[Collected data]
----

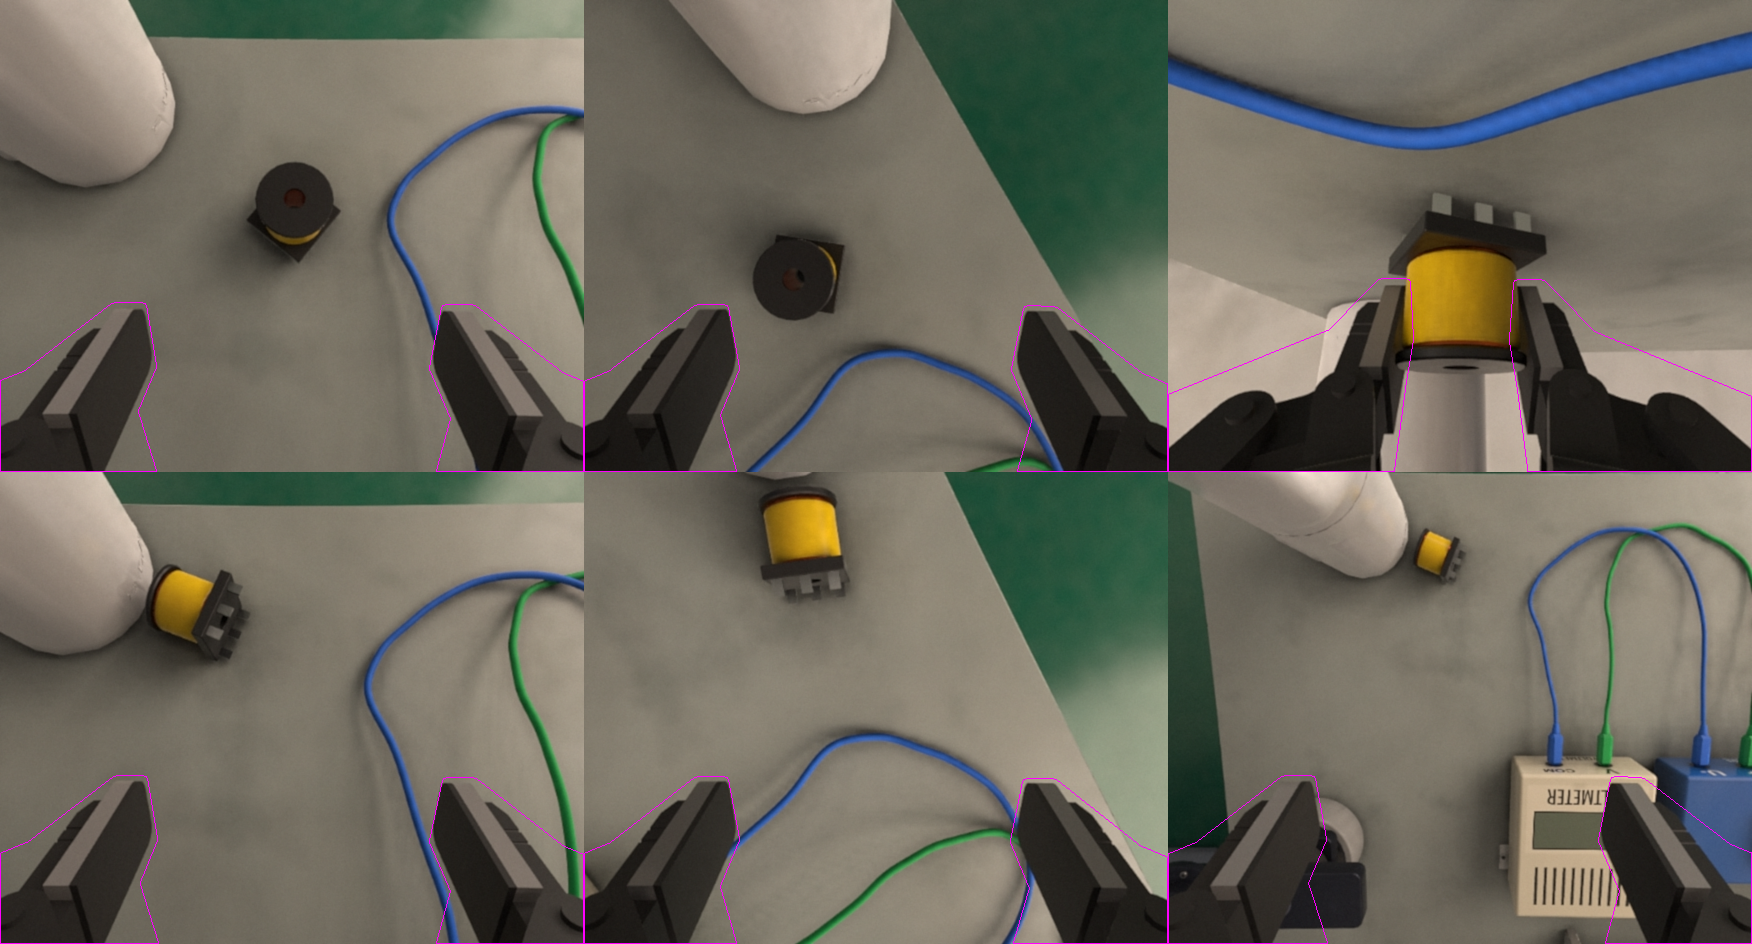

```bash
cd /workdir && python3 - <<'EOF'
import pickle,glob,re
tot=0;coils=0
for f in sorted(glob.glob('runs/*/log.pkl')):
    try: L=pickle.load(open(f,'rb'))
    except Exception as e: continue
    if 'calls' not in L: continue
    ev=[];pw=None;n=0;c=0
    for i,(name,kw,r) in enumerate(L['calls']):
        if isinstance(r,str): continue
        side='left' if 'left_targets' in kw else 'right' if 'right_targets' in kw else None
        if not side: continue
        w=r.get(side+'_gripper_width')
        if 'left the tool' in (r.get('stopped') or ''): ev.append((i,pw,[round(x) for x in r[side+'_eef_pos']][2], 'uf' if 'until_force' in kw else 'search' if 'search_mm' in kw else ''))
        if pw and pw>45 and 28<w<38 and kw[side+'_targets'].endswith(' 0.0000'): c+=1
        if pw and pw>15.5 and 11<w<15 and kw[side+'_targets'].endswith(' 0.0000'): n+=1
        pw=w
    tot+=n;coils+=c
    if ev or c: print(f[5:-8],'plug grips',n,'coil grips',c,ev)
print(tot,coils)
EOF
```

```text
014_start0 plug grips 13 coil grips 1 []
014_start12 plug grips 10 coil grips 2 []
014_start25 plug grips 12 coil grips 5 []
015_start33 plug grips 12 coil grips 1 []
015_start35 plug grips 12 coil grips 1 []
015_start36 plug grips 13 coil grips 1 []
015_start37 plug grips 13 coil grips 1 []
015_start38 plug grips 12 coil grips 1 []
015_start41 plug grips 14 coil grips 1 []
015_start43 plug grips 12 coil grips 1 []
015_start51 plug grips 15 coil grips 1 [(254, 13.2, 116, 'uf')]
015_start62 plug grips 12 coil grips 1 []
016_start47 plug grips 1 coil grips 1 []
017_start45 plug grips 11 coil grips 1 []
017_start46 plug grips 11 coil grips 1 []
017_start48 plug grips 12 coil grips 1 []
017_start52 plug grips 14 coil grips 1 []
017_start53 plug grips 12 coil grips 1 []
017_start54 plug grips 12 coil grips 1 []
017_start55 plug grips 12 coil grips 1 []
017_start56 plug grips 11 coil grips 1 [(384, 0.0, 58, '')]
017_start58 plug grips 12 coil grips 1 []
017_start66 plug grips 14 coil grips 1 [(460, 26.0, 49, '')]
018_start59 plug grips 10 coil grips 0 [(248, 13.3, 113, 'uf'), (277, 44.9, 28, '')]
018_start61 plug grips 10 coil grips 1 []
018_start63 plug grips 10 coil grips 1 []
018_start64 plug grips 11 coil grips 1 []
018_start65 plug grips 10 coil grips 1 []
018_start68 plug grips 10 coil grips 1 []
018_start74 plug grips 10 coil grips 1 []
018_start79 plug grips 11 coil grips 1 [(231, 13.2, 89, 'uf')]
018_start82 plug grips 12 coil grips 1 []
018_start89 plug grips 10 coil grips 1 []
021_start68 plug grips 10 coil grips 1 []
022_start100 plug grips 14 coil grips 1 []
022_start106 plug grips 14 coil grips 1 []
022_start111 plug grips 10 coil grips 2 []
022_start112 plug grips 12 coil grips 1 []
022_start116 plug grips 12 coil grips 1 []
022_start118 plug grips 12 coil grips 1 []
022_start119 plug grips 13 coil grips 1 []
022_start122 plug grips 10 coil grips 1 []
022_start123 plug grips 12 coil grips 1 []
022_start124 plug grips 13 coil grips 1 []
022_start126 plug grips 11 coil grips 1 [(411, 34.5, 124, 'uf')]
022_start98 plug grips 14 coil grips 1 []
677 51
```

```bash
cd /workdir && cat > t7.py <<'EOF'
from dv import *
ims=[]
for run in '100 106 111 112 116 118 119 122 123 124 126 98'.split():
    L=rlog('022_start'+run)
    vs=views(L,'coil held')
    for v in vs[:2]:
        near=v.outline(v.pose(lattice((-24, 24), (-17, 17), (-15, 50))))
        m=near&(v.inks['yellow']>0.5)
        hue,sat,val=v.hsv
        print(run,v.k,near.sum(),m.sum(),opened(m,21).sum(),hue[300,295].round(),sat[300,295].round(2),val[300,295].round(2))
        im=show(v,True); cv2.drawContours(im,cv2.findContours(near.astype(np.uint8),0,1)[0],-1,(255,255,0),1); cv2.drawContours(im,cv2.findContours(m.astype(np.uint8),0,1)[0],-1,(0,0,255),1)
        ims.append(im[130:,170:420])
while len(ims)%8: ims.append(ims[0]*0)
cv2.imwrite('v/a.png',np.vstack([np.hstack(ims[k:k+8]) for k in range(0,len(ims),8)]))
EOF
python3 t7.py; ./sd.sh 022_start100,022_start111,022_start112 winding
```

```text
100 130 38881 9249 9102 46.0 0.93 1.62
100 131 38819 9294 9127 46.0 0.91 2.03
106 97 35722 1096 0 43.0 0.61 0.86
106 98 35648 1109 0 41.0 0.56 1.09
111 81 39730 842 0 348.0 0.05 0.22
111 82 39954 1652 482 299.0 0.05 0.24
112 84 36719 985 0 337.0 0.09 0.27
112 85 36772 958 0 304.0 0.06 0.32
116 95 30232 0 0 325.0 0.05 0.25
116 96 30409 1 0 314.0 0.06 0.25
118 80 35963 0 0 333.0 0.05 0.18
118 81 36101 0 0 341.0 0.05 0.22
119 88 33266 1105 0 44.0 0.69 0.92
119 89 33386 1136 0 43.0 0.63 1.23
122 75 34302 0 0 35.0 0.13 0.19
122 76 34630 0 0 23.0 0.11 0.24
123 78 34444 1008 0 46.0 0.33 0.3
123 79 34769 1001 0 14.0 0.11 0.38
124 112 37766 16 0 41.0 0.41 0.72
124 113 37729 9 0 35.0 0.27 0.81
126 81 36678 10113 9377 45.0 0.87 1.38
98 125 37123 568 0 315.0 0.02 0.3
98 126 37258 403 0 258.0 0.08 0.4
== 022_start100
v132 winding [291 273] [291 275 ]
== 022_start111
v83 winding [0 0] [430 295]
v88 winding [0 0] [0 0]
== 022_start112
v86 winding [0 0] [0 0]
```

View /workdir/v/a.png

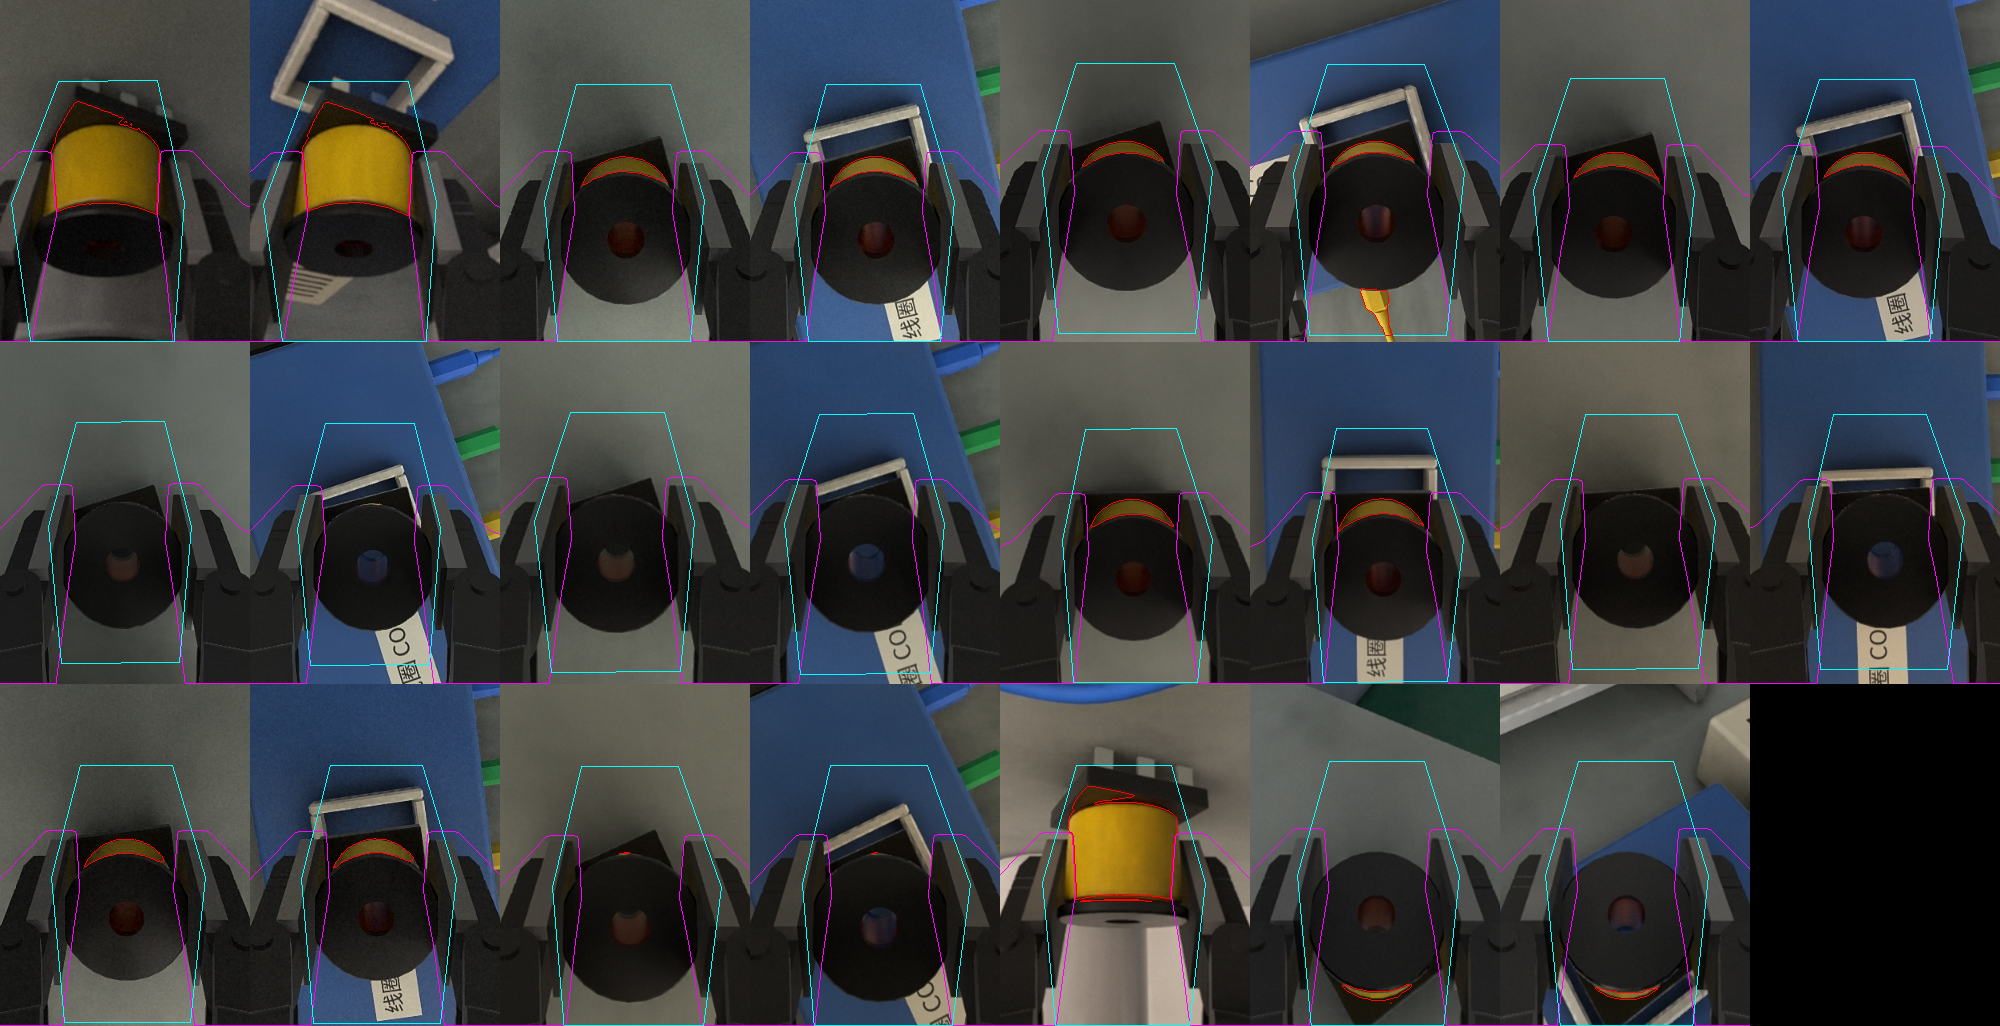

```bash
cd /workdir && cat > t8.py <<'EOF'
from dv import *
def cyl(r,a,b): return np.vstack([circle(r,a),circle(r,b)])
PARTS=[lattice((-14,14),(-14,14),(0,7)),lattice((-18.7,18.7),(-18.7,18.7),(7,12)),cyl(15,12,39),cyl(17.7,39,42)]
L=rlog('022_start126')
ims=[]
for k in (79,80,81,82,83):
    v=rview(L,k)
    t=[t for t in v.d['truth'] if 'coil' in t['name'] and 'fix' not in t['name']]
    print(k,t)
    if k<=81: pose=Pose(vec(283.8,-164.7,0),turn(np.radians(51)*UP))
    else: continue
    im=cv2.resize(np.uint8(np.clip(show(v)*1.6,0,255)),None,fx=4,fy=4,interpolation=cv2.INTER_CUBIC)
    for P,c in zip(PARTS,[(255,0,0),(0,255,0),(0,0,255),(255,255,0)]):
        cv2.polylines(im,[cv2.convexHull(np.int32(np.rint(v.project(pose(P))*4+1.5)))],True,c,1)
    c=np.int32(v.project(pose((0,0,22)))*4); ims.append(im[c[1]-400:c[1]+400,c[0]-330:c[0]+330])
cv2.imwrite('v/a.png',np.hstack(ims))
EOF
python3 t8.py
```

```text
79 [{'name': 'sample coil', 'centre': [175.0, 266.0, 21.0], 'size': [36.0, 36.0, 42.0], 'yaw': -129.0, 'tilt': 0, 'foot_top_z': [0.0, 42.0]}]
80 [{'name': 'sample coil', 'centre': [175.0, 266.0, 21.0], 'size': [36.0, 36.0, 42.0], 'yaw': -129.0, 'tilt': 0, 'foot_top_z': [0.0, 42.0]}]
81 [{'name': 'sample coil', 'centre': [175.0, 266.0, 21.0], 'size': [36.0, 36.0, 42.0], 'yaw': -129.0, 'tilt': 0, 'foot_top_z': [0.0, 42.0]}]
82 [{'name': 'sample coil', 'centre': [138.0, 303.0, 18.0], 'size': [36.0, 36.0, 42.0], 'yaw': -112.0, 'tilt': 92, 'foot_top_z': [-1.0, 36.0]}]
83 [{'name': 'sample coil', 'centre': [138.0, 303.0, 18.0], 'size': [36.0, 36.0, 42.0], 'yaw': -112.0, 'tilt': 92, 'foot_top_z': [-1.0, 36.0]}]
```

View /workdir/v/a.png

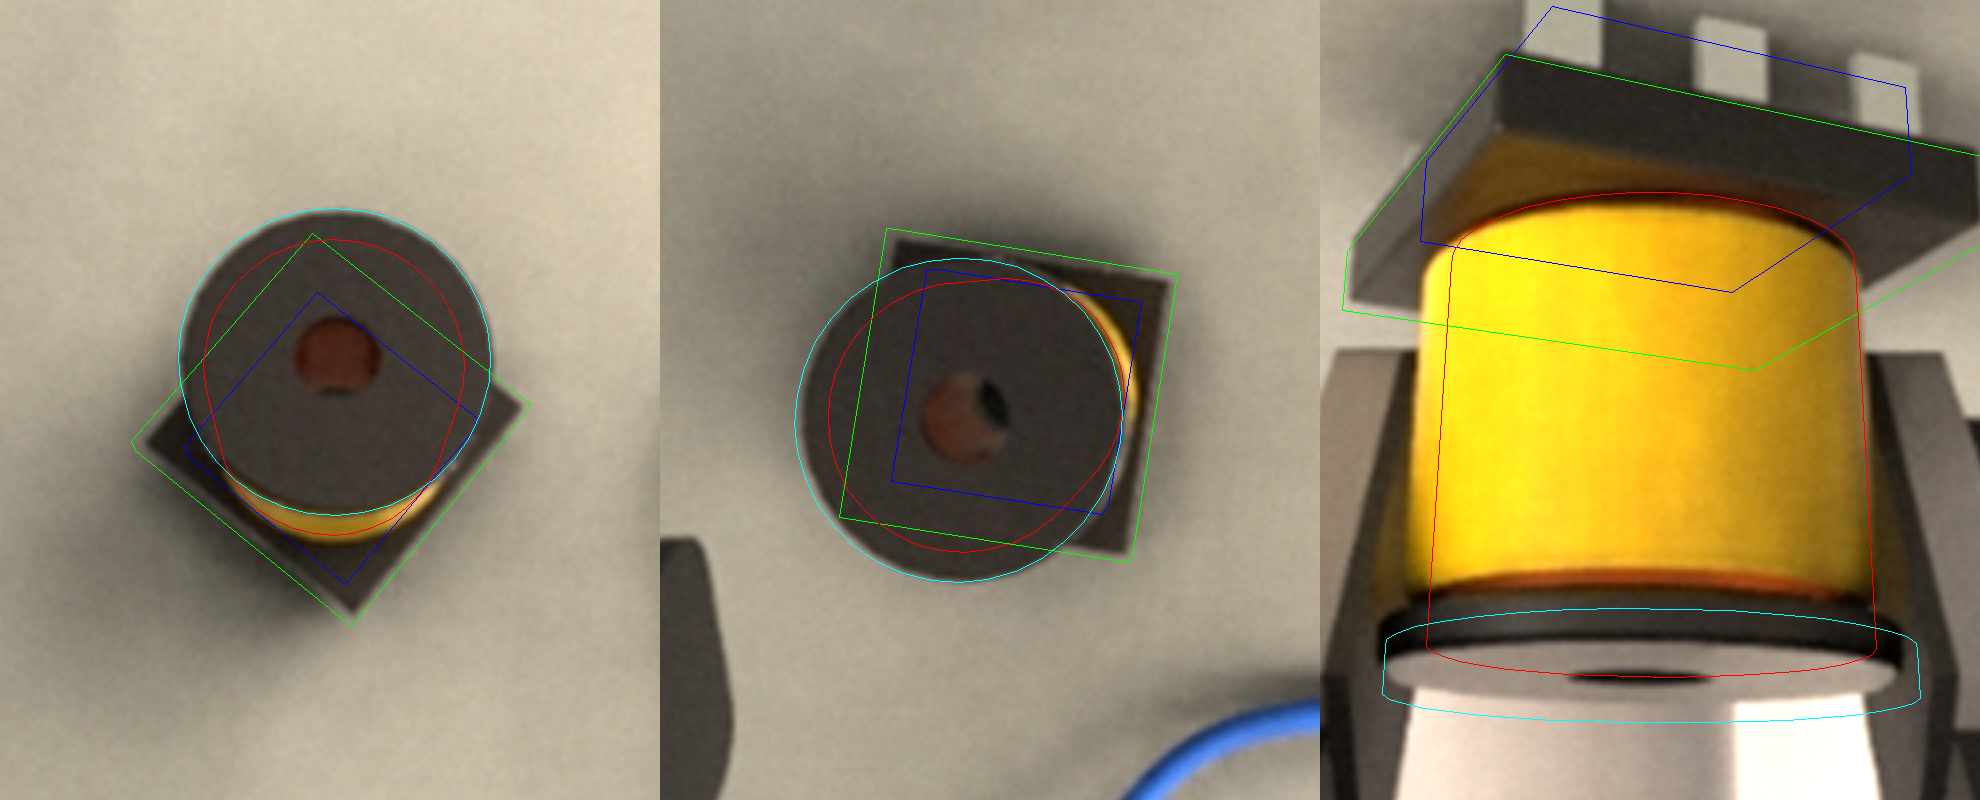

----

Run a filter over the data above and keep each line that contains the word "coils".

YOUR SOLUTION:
tot=0;coils=0
    tot+=n;coils+=c
print(tot,coils)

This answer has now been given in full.